Banco Central da França teve rendimento de 13 bilhões de euros ao repatriar ouro das reservas que estavam nos EUA

Ouro que a França mantinha depositado no Federal Reserve está agora em Paris (Redes Sociais)

O Banque de France (BdF), anunciou que concluiu a transferência de suas últimas reservas de ouro que estavam nos EUA e com isso registrou um ganho de quase 13 bilhões de euros entre julho de 2025 e janeiro de 2026.

Os franceses venderam as 129 toneladas de barras de ouro mais antigo que estavam no Federal Reserve (o Banco Central dos EUA) e as substituíram com barras de ouro de melhor qualidade, que atendem padrões internacionais atuais, concentrando todas suas reservas em Paris.

Ao invés de refinar e repatriar as barras de ouro antigas, eles preferiram vender tudo e comprar novas barras compatíveis no mercado europeu.

De acordo com o BdF, a transação com as 129 toneladas de ouro representam cerca de 5% do total das reservas de ouro da França. O BdF tem uma das maiores reservas de ouro do mundo, cerca de 2.437 toneladas, a maior parte desse montante está localizado no “La Souterraine”, um cofre de alta segurança do BdF que fica a 27 metros de profundidade em Paris.

O governador do BdF, François Villeroy de Galhau, disse que a medida não é política, que a razão da mudança é prática, que o ouro de padrão mais alto é negociado no mercado europeu e que era mais fácil obter na Europa, do que refinar as barras mais antigas no exterior. Ele também disse que a medida ajudou a aproveitar a alta dos preços durante o período.

A França sendo um membro fundador da Otan e mesmo sem admitirem publicamente que é uma postura política de retirar todo seu ouro em custódia do governo dos EUA e de manter tudo depositado em seu território na França, a ação de se distanciar da esfera de influência da hegemonia americana se torna evidente.

Outro país membro da Otan que está tendo que repensar se o ouro mantido nos EUA compensa é a Alemanha. Parte do ouro alemão permanece no Federal Reserve, 1.236 toneladas de ouro, 37% das reservas totais do ouro alemão, avaliado em cerca de 163 bilhões de euros.

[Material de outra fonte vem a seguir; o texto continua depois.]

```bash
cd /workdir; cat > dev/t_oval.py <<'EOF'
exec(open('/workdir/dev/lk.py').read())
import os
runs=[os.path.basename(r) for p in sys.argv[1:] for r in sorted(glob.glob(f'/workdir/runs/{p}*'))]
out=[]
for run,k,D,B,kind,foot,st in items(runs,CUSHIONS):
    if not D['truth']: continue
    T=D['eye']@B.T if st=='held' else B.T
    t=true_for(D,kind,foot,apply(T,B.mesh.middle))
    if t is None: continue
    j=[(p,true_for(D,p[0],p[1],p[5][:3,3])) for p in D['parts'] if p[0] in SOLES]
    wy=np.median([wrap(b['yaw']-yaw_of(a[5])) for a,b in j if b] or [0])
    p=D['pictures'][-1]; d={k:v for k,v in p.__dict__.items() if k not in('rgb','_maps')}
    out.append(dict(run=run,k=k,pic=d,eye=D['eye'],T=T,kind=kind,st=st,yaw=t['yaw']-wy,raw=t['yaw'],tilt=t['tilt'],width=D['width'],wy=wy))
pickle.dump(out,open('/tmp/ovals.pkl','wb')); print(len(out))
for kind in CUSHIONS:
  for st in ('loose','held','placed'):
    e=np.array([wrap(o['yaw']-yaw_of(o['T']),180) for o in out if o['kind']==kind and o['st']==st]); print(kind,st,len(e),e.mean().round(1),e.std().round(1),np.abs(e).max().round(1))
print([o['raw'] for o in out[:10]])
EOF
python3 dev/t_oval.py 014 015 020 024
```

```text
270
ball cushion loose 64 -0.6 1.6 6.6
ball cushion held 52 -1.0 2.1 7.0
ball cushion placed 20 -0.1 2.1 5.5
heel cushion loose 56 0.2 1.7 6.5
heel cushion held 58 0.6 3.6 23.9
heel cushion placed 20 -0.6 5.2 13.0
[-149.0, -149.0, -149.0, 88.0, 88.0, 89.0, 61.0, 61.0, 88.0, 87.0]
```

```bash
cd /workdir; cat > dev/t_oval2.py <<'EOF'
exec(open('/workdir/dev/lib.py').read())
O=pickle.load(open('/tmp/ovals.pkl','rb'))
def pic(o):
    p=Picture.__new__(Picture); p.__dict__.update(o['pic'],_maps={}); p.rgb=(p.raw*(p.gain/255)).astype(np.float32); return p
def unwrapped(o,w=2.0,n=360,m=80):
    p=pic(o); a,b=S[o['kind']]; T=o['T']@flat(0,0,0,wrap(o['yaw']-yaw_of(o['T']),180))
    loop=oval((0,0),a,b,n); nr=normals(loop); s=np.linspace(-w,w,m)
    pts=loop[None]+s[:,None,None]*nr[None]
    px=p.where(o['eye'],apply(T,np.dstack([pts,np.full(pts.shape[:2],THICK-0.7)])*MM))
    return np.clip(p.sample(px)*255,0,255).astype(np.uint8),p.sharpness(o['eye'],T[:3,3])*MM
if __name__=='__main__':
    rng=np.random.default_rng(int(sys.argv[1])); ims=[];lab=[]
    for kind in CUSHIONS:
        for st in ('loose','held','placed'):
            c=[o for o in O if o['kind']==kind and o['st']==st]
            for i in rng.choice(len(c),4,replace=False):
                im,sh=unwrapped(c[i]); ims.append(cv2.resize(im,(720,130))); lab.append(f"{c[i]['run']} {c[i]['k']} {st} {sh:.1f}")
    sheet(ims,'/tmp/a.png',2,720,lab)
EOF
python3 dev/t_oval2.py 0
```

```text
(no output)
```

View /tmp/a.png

Com as constantes ameaças do presidente americano, Donald Trump, de tomar a Groenlândia à força, aliados europeus estão tendo que repensar sua dependência nos EUA.

“Trump é imprevisível e faz de tudo para gerar receita. É por isso que o nosso ouro não está mais seguro nos cofres do Fed”, disse Michael Jäger, chefe da Associação de Contribuintes Alemães e da Associação Europeia de Contribuintes, mostrando a crescente pressão dos contribuintes pelo afastamento da esfera de influência de um governo dirigido por um “louco e desequilibrado”, como acaba de ser qualificado o presidente Trump.

“O que acontece se a provocação na Groenlândia continuar? … O risco está aumentando de que o Bundesbank alemão não consiga mais acessar seu ouro. Portanto, deve repatriar suas reservas”, disse Jäger.

A repatriação do ouro pelos Bancos Centrais reflete uma tendência mundial, sobre uma crescente desconfiança quanto ao papel do dólar e nas instituições financeira americanas, impulsionando a desdolarização.

O congelamento de 300 bilhões de dólares em reservas do Banco Central da Rússia em fevereiro de 2022 como pressão americana pela guerra na Ucrânia, geraram receios quanto a militarização do dólar sendo usado para submeter países à vontade do imperialismo americano.

A China, visando preservar sua soberania diante da crescente agressividade do governo dos EUA, comprou ouro durante 16 meses consecutivos, atualmente tem 2.308 toneladas de ouro avaliadas em 387,6 bilhões de dólares, cerca de 10% do total das reservas cambiais. Eles também se desfizeram dos títulos do Tesouro dos EUA para cerca de 638 bilhões de dólares, procurando reduzir a dependência no dólar americano.

O Banco Central da Índia repatriou 274 toneladas de ouro que estavam nos cofres do Reino Unido entre março de 2023 e setembro de 2025. Com o objetivo de se protegerem contra riscos geopolítico de um EUA cade vez mais fora de controle, desde setembro de 2025, mais de 65% das 880 toneladas de ouro indiano então sendo mantidas dentro de seu território.